Ils ont osé.....

Les dirigeants du parti Syriza de Grèce ont osé recourir à leur peuple pour confirmer leur choix de ne pas accepter le diktat de la technocratie financière européenne et internationale. Leur courage politique et surtout la confiance qu'ils ont placé en leur peuple afin de leur indiquer la voie à suivre mérite d'être salués.

En Afrique, nous avons été objet, tout au long des différents programmes d'ajustement structurel, de diktats semblables qui nous ont enlevé la maîtrise de notre destin et toute ambition de développement réduite à une succession de cadres stratégiques de lutte contre la pauvreté.
Les prêteurs prescrivent nos priorités et nous endettent pour les mettre en œuvre. Puis, ils nous indiquent comment dépenser les prêts et aussi comment rembourser leurs crédits. Au final, de bout en bout, c'est celui qui paye qui décide. Mais quant les difficultés inévitablement surgissent, nous sommes les seuls responsables et les seuls à rembourser.

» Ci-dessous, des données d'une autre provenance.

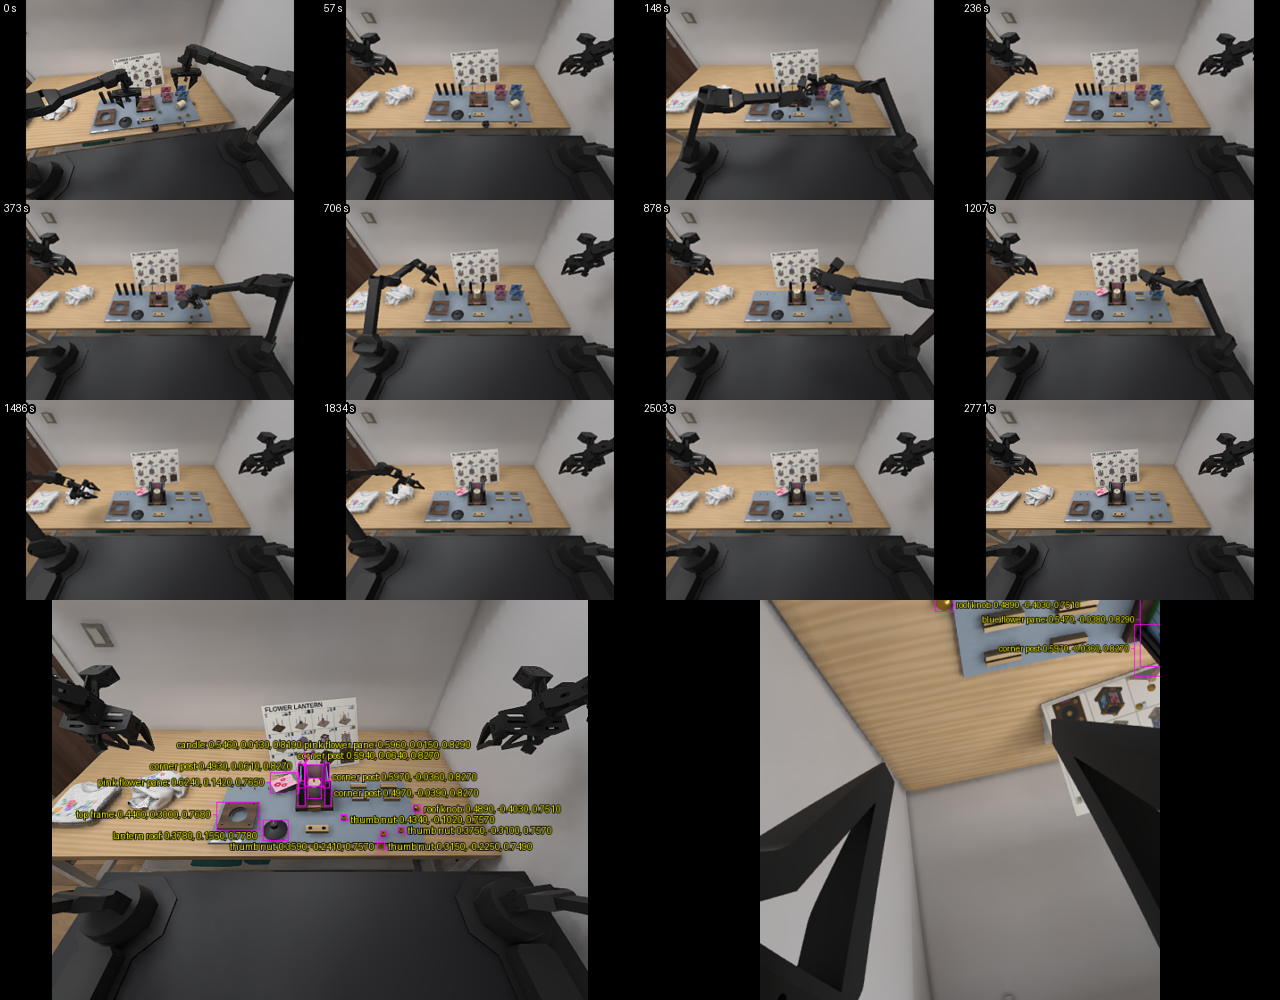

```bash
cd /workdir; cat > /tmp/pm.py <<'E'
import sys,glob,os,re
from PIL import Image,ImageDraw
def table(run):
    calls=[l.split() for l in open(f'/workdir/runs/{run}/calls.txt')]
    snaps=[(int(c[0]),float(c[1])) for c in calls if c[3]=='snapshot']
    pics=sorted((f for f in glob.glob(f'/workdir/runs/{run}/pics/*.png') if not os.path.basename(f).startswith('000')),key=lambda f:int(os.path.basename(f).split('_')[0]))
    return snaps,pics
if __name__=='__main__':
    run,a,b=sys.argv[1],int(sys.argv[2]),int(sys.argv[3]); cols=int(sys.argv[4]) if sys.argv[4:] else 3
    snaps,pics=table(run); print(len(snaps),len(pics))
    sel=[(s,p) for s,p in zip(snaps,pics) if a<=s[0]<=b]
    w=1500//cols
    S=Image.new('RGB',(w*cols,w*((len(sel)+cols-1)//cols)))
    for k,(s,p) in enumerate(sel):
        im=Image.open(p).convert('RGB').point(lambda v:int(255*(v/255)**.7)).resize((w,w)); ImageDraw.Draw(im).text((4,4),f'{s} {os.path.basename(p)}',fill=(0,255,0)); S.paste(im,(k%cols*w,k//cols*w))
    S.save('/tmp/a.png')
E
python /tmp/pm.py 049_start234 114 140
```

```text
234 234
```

Des esprits malins me rétorqueront : mais pourquoi les dirigeants acceptent-ils d'endetter le pays à ces conditions ? Chacun a sa réponse à cette question. Ayant été impliqué dans la gestion des affaires publiques au haut niveau, mon avis est que c'est surtout le manque de confiance en notre peuple.
J'ai participé à des débats houleux sur le refus du diktat des prêteurs et la recherche de modalités supportables de remboursement de nos dettes. Mais la décision finale a toujours été du côté d'une majorité qui recommandent la modération. Mais le prêteur fini toujours par avoir le dernier mot.
Les arguments évoqués sont les difficultés à faire accepter les sacrifices inévitables en cas de rupture et surtout la peur viscérale de recourir au peuple pour aider à identifier et à tenir une position acceptable de négociation comme vient de le faire le Premier ministre et les dirigeants de Syriza.
Les politiques de Syriza ont osé prendre l'opinion du peuple grecque. Ils repartent aux négociations plus solides avec un mandat certes difficile mais claire. Ce qui vient de se passer en Grèce ces derniers jours nous enseigne que les politiques doivent toujours avoir confiance au peuple. Prendre son avis ne gêne en rien, mais au contraire renforce et rend plus légitimes leurs choix et leurs décisions.